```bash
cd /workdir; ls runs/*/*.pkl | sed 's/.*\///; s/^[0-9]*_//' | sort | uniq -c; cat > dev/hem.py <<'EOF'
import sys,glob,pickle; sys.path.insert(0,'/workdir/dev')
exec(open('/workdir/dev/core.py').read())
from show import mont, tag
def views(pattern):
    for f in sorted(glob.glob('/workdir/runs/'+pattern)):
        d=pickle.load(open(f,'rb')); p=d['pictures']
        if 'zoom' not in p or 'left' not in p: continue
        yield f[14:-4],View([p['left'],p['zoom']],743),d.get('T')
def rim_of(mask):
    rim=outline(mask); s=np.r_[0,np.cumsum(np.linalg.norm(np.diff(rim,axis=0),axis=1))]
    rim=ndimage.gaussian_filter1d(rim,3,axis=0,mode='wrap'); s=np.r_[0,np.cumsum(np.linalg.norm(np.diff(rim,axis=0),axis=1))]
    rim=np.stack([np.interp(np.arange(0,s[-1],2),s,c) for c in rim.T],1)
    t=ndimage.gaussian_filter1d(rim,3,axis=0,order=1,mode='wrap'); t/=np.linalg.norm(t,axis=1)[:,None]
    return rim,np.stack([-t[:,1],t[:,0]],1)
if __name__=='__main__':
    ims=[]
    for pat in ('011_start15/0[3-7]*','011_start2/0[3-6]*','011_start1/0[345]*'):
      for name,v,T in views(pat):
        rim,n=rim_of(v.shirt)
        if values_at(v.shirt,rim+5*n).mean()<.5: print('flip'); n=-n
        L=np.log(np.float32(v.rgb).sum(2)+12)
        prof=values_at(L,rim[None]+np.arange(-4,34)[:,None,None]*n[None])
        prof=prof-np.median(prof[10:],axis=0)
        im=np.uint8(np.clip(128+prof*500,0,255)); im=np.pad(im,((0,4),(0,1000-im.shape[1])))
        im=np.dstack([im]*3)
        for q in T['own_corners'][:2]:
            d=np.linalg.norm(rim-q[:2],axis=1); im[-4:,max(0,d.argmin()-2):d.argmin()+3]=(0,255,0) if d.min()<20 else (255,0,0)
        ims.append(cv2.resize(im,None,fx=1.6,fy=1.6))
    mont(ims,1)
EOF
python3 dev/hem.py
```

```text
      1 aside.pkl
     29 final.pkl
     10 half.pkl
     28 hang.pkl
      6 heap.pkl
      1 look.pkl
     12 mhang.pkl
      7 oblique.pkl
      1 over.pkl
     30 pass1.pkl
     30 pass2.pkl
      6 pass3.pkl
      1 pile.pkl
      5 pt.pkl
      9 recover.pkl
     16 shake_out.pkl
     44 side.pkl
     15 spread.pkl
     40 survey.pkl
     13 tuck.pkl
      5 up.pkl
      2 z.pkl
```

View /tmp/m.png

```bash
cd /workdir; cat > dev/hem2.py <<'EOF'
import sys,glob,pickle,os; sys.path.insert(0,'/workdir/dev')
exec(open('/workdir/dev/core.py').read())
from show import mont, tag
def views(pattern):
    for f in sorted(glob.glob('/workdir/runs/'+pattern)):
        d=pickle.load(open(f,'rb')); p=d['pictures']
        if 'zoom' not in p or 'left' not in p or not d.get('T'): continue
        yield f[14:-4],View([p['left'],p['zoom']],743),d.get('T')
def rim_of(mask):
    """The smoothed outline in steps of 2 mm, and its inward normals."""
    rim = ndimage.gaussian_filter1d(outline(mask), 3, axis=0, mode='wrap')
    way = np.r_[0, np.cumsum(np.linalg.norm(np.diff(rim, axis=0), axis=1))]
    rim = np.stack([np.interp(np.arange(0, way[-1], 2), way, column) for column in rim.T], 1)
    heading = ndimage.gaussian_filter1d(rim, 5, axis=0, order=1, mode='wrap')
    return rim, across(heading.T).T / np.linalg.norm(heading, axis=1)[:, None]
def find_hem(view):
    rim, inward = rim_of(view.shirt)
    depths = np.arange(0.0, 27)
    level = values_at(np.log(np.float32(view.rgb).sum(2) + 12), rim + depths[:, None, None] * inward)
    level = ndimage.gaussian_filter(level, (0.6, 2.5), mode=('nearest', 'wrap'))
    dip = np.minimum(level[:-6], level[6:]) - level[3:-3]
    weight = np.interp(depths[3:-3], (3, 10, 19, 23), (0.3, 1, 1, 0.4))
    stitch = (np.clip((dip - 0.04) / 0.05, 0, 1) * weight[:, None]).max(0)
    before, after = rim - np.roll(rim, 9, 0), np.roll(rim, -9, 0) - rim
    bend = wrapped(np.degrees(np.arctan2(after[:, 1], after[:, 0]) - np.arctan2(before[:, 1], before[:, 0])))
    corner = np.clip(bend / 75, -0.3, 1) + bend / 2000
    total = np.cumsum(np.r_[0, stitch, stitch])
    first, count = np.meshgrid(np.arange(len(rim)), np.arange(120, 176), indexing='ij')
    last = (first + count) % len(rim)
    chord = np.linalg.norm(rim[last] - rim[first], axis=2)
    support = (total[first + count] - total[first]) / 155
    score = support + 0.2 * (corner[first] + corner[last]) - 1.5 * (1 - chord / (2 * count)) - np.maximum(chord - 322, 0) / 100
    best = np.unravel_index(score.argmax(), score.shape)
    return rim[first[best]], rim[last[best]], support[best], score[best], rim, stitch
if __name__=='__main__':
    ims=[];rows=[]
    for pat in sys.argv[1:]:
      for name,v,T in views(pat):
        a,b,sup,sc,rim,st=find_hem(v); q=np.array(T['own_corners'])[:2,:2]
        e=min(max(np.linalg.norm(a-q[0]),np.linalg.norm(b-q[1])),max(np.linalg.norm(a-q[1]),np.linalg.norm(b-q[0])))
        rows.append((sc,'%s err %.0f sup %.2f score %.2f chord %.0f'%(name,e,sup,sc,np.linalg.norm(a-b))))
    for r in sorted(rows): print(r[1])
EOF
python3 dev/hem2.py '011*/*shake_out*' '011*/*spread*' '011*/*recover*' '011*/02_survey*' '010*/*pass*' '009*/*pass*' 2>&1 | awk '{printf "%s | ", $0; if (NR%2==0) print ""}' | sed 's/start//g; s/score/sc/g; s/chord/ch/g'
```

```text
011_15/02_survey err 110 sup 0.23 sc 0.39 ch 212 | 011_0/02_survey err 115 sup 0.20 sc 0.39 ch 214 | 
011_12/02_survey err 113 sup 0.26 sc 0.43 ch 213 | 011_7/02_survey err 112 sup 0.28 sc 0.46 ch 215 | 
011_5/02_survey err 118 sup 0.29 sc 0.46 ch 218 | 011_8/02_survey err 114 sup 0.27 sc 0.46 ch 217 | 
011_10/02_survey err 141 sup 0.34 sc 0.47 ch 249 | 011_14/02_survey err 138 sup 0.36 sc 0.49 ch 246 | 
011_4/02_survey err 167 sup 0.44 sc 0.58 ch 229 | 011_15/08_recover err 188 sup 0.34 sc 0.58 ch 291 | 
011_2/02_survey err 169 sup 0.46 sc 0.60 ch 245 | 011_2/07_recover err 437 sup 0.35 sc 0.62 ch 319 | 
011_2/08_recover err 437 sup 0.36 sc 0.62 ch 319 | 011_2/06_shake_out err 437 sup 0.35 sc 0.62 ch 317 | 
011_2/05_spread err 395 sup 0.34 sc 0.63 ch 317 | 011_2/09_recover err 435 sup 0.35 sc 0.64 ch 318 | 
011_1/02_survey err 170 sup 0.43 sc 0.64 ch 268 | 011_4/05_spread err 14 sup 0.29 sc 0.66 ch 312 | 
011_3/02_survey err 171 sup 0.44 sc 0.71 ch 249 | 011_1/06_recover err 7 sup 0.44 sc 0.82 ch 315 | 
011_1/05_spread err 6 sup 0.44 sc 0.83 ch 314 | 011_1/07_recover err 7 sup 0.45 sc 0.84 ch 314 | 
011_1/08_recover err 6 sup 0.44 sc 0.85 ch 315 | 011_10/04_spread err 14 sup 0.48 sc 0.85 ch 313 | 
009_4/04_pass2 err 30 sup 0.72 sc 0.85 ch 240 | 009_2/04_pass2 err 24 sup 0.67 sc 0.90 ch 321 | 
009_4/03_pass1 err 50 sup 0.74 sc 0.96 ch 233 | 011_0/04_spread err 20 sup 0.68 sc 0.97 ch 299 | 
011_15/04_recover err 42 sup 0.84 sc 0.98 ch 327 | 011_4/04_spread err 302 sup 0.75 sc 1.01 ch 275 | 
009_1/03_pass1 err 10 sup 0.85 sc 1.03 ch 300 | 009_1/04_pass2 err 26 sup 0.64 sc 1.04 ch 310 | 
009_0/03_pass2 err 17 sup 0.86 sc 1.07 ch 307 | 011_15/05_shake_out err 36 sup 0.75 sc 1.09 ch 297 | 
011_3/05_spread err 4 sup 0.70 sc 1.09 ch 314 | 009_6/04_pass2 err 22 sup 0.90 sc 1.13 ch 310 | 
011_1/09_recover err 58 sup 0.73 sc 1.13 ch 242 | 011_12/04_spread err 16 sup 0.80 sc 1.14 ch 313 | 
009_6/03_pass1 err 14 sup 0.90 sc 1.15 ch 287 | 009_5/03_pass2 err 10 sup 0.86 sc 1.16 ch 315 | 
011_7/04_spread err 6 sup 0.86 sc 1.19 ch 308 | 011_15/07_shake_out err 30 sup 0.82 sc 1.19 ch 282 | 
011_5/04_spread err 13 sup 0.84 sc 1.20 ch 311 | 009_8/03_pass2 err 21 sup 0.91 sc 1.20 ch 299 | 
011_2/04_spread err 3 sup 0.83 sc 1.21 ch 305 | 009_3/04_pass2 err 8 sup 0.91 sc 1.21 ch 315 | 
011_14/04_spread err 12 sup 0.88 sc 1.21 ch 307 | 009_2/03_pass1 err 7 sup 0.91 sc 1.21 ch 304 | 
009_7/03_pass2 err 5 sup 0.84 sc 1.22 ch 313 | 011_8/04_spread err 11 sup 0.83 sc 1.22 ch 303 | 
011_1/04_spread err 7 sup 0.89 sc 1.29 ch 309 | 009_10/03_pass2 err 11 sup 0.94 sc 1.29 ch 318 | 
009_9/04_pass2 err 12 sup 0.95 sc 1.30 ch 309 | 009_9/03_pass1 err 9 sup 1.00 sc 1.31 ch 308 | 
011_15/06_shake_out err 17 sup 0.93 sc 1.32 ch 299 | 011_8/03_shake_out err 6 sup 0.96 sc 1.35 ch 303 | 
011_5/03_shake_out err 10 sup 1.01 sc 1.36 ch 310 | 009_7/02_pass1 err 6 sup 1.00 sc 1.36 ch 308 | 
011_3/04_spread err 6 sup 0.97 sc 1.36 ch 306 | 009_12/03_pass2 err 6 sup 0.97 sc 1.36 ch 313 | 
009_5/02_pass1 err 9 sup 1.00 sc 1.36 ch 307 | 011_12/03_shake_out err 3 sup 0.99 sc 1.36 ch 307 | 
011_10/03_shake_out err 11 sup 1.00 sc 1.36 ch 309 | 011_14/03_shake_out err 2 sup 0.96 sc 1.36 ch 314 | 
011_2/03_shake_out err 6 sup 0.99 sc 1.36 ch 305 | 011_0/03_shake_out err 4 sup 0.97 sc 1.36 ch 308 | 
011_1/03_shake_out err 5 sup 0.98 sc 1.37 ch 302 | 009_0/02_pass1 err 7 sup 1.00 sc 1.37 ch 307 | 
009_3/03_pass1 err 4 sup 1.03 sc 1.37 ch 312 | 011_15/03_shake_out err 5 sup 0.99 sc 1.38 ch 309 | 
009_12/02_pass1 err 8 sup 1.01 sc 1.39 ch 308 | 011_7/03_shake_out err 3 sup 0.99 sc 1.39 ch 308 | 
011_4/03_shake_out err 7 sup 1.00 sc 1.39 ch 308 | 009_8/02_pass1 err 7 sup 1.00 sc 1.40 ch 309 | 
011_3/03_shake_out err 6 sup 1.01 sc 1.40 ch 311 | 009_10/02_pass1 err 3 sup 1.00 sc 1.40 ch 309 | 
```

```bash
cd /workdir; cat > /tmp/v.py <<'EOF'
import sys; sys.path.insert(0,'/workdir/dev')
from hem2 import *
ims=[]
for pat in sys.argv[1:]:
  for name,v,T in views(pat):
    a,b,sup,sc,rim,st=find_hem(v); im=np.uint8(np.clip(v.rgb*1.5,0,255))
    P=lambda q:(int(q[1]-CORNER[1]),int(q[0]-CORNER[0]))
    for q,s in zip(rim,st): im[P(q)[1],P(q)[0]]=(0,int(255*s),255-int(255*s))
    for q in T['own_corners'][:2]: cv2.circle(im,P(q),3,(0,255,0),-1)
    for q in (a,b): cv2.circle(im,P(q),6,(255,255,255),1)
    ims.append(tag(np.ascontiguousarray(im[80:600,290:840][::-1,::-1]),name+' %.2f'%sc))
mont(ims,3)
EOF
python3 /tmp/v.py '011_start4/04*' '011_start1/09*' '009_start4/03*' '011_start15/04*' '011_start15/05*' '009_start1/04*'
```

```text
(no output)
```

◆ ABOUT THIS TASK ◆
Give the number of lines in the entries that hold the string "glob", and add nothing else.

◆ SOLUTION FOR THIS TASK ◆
4